Tuesday 1 October 2013

Life Can Be So Fragile; Please Protect It

A couple of weeks ago I saw a post on Facebook about a new measles strain making an appearance in Canada.  Since then, immunity, or lack there of, has been on my mind more and more. 

When a child (or anyone for that matter) has cancer and undergoes chemotherapy treatments their immunity is compromised.  It is a constant worry, as the mother of a child with cancer, that my child will catch something when his defences are down.  Everything, from the common cold to strep throat, poses a potential risk to my child's life.  These illness are rampant, especially this time of year, and there is really nothing anyone can do, outside of proper hand washing, to prevent these infections.  So we send him to school when he is well enough to go and hope for the best.  What strikes a greater fear within me is the fact that there are far more dangerous diseases out there now making a comeback.  These diseases were pretty much non-existent due to widespread vaccination of children.  Seemingly simple childhood diseases like measles and chicken pox can cause huge problems and can even be fatal.  And that's for a 'healthy' child.  Add into the mix a child who has undergone months of chemotherapy, has had their immunization wiped out and has no white blood cells to speak of to fight off these infections and it scares me to death what the outcome may be. 

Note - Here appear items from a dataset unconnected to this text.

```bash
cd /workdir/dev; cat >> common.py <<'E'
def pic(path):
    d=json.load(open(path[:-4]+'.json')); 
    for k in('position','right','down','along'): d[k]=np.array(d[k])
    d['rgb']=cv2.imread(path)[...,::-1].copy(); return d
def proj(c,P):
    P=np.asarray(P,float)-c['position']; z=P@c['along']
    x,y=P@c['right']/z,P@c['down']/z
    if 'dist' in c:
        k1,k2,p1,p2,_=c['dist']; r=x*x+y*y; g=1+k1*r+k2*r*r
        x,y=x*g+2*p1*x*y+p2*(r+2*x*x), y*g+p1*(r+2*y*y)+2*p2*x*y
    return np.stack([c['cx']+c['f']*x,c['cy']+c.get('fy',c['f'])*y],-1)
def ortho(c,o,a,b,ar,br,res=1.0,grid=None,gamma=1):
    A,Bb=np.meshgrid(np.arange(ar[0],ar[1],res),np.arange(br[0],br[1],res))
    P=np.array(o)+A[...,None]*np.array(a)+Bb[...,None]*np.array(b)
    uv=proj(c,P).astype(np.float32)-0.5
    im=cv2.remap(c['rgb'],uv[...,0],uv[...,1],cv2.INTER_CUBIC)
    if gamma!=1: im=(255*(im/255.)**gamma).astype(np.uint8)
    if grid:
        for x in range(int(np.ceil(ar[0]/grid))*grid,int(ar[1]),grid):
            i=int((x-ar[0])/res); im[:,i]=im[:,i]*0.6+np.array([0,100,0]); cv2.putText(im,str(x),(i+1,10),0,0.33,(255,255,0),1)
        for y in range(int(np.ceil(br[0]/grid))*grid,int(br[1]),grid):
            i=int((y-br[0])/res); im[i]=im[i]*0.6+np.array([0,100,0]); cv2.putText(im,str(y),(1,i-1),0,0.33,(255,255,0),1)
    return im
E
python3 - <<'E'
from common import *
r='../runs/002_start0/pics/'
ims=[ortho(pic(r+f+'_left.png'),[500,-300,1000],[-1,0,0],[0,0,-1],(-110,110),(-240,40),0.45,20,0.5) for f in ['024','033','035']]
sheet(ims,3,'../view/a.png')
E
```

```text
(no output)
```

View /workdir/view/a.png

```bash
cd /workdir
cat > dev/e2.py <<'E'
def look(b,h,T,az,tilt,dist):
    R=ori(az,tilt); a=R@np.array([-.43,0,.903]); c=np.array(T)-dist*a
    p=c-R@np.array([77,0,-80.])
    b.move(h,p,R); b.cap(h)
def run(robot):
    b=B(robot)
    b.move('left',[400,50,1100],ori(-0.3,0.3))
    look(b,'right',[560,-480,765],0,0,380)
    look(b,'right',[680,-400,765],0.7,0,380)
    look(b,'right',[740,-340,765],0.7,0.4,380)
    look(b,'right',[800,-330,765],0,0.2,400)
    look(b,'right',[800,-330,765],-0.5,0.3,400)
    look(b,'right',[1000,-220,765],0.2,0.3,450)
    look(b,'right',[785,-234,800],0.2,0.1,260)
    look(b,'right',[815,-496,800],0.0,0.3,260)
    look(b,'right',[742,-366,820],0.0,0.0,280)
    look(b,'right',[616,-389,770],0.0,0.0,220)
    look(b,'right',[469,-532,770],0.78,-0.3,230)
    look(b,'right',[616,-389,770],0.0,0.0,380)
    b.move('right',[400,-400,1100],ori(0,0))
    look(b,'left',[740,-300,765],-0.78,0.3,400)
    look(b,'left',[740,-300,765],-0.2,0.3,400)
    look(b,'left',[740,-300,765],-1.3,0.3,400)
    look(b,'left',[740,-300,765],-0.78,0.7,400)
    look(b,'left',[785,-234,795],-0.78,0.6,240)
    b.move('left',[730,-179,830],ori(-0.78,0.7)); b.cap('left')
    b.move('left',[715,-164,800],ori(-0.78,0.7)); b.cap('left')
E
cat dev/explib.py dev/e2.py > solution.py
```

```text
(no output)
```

These types of diseases didn't have to come back.  They could have stayed dormant with no one to infect if so many people had not decided to opt out of immunizing their children.  I'm not normally a 'soap box' type of person but I'm standing on one today because I am fighting for my child's life and the lives of other children out there who were unlucky enough to be diagnosed with cancer and are forced to deal with all that goes along with it.  We did our part, as parents, and had all of our children vaccinated.  Unfortunately, Justin most likely has none of those immunities left.  If I could keep him in a bubble I would.  I am a mother and my child's greatest advocate and would do anything to protect him.  I'm not suggesting that those who choose not to immunize their children don't feel that same instinct to protect.  I'm sure you had your reasons and I'm not judging anyone.  My only hope is that the diseases that you chose not to vaccinate against never make their way into my son's body.  It would be a tragedy for him, or any immuno-compromised child, to have to suffer needlessly when they have so much else to deal with.  The consequences could be deadly.  Plain and simple.

As I write this today,  Justin is at home.  After today's Cancer Care appointment, he was advised not to return to school.  His counts are in the ditch.  He needs to return to Cancer Care tomorrow for a blood transfusion.  So, though my last entry speaks of forgetting sometimes that Justin has cancer, these are the in-your-face reminders that he does.  He looks good, but looks can be deceiving.  Within his veins a different story is told.  And it is that story that runs through my head incessantly as I pray that he doesn't get sick.